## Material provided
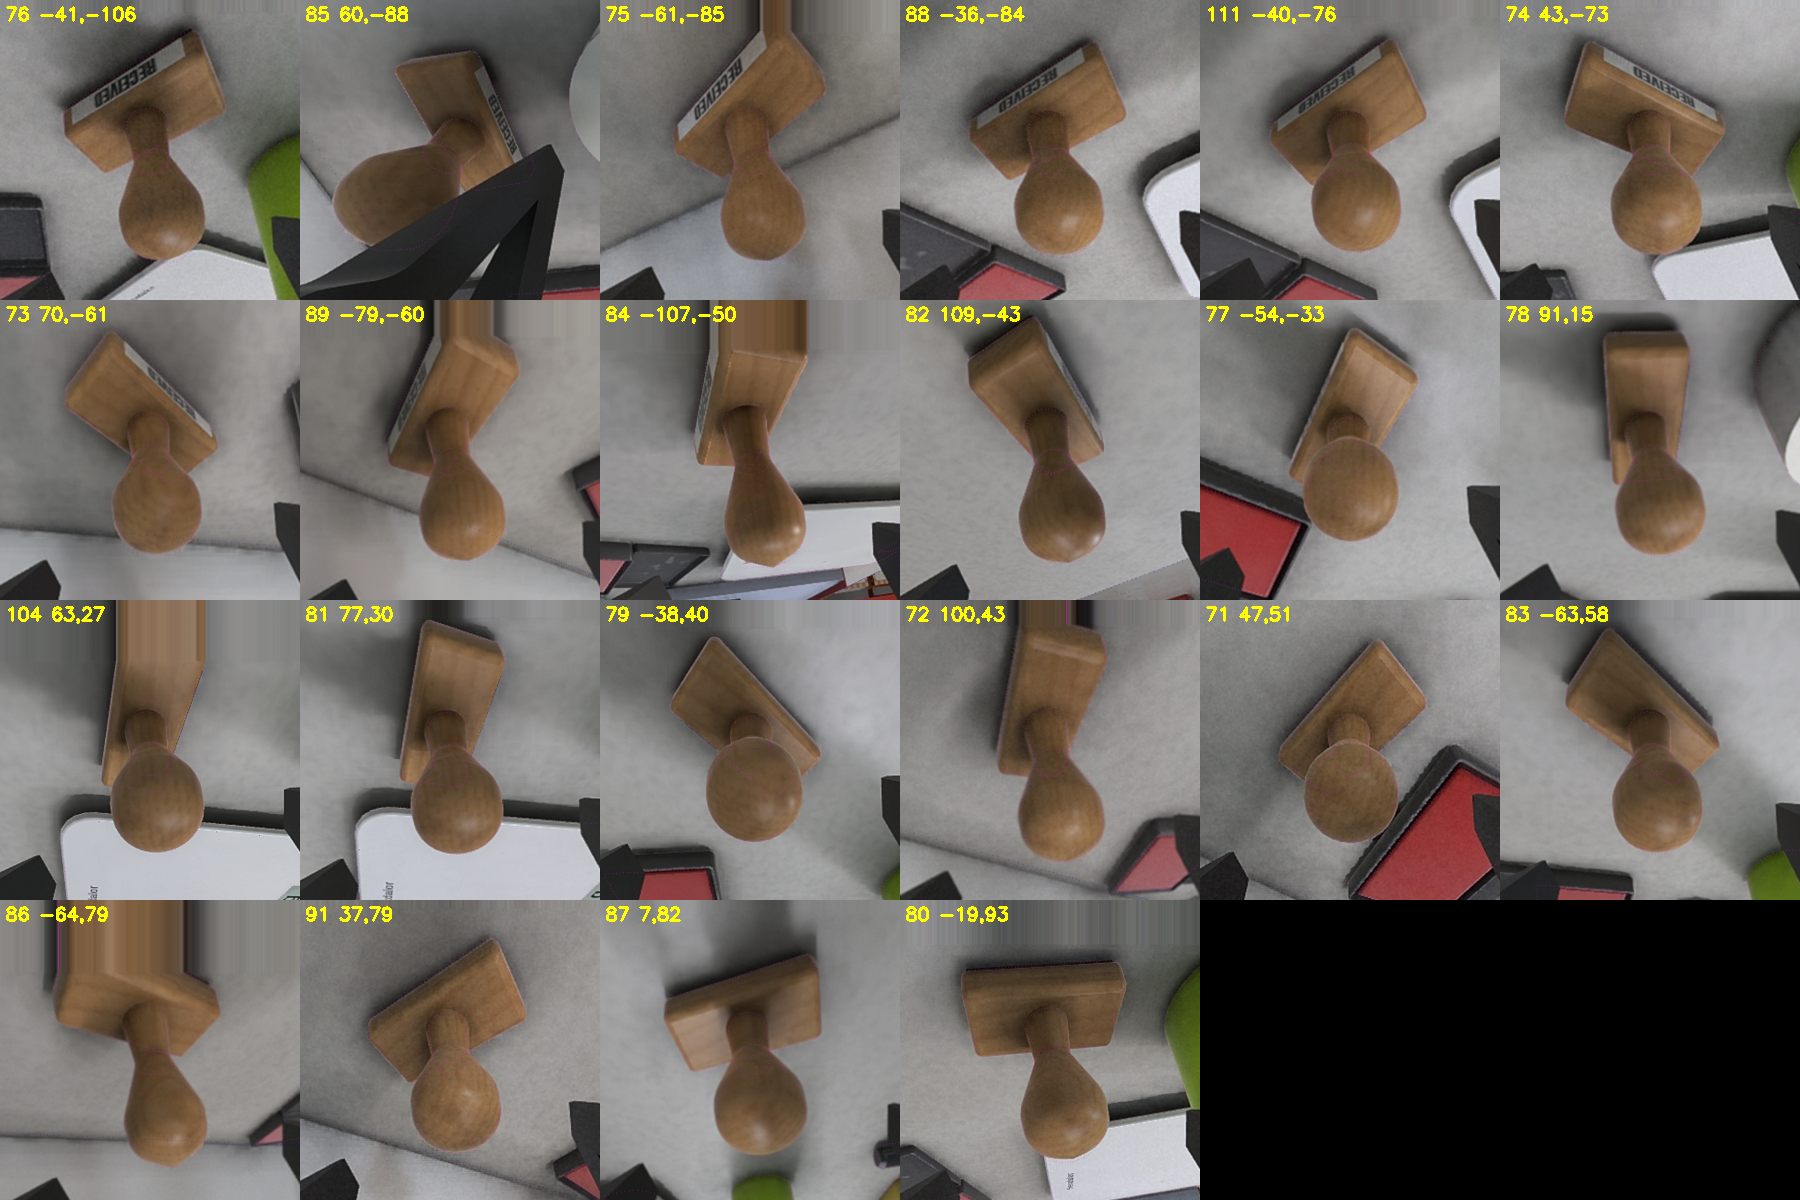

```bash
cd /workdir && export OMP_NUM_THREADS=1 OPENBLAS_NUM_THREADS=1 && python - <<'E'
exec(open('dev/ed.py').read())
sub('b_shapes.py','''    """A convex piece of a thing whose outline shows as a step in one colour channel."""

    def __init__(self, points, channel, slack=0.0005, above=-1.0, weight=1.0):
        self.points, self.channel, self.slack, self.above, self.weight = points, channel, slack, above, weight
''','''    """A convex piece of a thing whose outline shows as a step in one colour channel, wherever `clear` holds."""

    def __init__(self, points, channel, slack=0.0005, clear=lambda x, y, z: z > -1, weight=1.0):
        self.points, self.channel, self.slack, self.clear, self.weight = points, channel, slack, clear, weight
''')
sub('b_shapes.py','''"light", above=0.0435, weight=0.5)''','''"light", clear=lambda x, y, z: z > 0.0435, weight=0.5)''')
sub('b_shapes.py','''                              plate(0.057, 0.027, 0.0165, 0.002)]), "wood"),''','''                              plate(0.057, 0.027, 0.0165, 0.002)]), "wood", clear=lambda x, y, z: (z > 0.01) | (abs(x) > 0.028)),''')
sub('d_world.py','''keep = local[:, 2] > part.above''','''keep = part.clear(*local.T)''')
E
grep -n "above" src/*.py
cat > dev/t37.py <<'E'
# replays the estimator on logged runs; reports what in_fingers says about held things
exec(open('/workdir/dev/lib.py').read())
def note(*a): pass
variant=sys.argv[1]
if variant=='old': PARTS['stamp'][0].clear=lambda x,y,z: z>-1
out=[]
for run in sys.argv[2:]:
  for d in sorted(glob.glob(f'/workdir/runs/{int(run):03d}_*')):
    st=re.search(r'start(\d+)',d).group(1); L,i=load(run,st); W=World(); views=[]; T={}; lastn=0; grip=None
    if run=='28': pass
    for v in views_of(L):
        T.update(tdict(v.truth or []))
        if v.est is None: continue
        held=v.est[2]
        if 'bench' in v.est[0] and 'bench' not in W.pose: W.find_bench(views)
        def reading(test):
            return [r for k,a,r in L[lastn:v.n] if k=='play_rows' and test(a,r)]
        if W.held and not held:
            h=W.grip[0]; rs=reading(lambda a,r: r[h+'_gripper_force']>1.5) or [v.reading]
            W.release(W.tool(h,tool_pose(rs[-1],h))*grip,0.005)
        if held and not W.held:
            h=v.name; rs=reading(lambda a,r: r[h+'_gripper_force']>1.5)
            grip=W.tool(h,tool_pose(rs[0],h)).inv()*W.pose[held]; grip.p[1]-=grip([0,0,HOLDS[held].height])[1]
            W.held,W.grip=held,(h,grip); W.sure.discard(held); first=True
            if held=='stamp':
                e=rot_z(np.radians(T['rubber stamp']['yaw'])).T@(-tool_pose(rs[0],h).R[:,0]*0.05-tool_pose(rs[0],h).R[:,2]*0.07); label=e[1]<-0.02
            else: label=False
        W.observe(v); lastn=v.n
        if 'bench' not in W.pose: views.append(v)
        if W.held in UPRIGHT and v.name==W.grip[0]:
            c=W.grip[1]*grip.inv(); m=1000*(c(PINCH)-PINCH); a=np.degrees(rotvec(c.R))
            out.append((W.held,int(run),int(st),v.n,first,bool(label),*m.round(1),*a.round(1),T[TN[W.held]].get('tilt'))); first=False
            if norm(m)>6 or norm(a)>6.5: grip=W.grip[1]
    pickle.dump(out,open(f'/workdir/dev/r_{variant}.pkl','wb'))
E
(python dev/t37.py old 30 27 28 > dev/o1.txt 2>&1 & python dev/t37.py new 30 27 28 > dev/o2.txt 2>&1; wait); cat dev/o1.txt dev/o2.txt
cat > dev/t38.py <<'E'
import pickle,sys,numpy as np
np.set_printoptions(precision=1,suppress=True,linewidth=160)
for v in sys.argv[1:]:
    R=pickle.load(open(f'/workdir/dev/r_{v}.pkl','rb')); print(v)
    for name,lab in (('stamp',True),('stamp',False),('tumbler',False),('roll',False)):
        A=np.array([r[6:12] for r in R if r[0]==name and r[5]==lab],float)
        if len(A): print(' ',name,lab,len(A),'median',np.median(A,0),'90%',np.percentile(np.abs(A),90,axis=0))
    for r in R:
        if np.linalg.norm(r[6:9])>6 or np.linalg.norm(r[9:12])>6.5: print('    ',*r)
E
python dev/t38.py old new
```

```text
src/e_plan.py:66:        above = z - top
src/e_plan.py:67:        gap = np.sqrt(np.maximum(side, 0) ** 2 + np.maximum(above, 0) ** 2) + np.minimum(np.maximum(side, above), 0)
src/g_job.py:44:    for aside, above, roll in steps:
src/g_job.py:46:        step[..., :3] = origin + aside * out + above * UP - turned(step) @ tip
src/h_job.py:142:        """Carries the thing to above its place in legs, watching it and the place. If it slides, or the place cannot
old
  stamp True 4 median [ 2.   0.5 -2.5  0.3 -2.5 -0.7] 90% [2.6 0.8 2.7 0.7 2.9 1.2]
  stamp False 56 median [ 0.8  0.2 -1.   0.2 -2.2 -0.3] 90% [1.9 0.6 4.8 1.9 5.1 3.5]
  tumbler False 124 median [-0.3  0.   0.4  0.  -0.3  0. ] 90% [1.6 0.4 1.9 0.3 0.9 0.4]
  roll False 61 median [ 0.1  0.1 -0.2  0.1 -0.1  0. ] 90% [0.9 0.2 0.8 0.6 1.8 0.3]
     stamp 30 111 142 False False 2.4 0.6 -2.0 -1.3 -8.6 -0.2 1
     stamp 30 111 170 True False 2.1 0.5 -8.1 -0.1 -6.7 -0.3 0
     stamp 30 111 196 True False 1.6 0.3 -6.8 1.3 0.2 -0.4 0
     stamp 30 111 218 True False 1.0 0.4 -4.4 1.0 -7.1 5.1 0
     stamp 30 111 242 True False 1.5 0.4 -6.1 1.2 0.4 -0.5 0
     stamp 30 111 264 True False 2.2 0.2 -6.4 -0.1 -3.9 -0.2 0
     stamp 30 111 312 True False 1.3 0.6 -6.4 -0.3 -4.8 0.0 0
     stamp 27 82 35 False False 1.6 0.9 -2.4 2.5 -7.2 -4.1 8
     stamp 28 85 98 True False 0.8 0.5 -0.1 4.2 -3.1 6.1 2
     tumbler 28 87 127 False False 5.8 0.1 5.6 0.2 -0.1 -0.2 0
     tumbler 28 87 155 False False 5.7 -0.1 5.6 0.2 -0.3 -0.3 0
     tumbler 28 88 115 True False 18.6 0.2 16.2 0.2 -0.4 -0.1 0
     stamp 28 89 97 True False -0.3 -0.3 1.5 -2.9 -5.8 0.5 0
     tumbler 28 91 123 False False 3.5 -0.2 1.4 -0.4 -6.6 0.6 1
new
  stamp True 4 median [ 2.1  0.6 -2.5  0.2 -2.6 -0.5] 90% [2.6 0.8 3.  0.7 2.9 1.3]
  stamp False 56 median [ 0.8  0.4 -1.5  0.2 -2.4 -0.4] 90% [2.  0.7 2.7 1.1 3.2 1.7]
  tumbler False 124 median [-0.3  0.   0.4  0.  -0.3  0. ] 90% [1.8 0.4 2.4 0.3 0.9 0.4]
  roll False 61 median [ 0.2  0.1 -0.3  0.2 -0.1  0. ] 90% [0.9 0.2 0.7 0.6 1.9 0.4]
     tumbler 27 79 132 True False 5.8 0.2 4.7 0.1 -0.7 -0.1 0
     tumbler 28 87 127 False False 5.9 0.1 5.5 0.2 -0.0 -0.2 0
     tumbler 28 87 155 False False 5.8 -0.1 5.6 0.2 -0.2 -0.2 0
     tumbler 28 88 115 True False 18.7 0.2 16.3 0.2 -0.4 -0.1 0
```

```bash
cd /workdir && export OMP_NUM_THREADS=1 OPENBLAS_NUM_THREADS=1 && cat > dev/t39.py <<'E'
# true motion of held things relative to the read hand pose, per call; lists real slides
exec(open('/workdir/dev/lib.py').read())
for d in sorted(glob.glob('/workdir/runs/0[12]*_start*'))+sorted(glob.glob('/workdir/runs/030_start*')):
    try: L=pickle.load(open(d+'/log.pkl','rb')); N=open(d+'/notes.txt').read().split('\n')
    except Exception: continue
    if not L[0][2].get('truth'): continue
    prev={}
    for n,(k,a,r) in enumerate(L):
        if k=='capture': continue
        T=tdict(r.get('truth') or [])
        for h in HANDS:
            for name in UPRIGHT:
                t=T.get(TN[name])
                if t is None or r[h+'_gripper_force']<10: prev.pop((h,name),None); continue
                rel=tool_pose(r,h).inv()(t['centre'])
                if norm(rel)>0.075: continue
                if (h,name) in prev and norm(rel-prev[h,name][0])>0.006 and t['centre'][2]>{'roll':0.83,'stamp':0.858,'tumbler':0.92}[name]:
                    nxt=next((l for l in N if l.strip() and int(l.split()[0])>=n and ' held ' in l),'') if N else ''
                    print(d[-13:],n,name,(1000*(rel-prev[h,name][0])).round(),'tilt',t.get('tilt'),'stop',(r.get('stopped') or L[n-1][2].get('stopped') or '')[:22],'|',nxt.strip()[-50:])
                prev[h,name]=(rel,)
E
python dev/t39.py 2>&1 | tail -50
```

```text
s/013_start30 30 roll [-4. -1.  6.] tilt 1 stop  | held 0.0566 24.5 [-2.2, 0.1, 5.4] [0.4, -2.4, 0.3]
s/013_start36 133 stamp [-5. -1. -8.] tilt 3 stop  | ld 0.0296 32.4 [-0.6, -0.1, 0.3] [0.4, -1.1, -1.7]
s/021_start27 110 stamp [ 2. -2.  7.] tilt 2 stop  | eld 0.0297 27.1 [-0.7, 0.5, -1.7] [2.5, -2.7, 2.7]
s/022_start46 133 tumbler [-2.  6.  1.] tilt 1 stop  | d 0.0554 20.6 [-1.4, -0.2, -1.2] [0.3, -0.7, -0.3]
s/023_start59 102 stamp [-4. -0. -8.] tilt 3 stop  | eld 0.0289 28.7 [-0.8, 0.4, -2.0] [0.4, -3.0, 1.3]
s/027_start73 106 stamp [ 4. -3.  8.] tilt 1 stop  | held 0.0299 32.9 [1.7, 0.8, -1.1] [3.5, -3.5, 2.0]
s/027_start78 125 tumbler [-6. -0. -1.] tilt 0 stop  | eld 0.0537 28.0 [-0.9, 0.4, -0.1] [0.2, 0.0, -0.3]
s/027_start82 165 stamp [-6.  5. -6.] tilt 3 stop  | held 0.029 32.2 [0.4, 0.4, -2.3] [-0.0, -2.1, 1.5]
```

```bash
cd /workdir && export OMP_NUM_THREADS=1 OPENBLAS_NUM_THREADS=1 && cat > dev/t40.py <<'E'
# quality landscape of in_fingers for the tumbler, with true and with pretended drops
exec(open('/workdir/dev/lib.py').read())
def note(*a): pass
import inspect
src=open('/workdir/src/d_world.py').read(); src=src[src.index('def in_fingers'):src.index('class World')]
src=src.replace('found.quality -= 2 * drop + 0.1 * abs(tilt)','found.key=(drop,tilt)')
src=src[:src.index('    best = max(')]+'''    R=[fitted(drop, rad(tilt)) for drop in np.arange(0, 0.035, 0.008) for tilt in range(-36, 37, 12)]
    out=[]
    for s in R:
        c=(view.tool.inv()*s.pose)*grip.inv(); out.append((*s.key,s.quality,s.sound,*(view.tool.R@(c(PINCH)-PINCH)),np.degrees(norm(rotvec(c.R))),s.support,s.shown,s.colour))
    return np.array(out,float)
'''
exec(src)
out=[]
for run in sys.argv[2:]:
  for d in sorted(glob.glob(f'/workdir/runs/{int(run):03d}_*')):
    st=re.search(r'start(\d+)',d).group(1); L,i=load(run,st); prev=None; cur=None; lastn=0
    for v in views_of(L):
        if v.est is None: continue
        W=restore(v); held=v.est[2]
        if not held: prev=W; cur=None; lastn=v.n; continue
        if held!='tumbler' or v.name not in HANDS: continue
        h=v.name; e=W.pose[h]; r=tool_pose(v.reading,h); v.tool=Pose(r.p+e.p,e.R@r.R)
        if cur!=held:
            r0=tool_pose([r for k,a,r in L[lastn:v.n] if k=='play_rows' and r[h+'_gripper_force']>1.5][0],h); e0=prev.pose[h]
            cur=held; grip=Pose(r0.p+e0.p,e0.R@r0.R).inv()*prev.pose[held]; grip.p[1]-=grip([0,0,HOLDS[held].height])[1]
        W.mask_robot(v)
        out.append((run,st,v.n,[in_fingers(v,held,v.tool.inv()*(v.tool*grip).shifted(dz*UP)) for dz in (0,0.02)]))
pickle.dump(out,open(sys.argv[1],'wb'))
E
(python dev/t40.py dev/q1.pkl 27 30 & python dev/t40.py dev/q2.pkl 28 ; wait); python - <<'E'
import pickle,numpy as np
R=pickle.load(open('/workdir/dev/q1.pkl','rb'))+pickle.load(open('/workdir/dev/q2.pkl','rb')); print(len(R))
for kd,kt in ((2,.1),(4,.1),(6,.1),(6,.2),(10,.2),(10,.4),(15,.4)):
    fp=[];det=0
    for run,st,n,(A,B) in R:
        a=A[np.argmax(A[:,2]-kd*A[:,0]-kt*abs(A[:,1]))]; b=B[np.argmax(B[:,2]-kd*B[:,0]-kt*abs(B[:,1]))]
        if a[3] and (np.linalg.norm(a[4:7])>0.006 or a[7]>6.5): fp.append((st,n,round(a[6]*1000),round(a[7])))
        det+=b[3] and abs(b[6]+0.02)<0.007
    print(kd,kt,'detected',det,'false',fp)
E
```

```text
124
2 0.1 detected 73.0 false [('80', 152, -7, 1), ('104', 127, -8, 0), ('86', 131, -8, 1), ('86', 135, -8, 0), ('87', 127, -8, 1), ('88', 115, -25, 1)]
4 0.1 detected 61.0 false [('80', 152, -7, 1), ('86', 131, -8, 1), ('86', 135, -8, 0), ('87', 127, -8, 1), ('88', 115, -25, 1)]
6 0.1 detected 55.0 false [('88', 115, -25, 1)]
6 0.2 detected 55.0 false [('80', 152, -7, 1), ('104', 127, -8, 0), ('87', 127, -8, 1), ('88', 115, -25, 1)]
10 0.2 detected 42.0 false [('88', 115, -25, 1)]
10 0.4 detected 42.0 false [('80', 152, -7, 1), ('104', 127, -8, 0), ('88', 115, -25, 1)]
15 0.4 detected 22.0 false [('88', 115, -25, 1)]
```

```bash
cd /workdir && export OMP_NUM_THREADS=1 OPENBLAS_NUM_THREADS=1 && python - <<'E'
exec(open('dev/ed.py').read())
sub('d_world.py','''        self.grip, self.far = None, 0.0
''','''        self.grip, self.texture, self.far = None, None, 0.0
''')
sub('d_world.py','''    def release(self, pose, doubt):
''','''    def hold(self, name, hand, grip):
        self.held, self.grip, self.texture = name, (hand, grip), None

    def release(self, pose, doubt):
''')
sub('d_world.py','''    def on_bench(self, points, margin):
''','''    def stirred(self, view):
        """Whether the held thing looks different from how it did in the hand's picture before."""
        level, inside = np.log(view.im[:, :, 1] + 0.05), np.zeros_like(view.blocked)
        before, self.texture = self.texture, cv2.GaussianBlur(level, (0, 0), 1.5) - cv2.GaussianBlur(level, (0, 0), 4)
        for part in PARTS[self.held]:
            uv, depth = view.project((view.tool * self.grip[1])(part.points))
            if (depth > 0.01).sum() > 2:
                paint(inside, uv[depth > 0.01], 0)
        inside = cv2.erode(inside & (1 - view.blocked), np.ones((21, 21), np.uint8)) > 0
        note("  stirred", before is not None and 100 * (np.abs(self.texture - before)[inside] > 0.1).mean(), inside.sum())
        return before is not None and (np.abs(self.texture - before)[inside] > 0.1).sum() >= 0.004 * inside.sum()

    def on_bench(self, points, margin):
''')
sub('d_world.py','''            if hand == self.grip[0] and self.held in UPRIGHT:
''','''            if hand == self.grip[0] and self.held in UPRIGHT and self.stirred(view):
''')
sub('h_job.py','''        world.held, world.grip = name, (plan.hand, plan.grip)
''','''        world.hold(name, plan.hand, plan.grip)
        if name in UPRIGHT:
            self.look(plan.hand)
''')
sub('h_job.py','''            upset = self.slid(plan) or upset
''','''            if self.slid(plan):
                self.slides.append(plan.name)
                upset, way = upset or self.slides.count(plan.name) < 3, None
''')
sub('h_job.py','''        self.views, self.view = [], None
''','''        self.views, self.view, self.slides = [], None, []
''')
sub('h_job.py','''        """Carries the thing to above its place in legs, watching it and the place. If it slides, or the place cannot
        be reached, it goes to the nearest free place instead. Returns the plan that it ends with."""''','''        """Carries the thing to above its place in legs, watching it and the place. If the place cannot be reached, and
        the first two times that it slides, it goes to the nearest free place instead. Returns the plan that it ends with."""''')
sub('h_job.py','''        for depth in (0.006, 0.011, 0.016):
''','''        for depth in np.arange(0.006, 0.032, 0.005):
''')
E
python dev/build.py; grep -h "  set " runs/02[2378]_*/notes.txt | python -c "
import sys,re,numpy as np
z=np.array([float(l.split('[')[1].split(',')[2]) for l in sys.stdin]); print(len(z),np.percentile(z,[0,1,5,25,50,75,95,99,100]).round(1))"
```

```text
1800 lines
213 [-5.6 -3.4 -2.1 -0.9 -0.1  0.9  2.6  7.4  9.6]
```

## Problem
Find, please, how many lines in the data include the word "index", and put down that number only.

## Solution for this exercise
2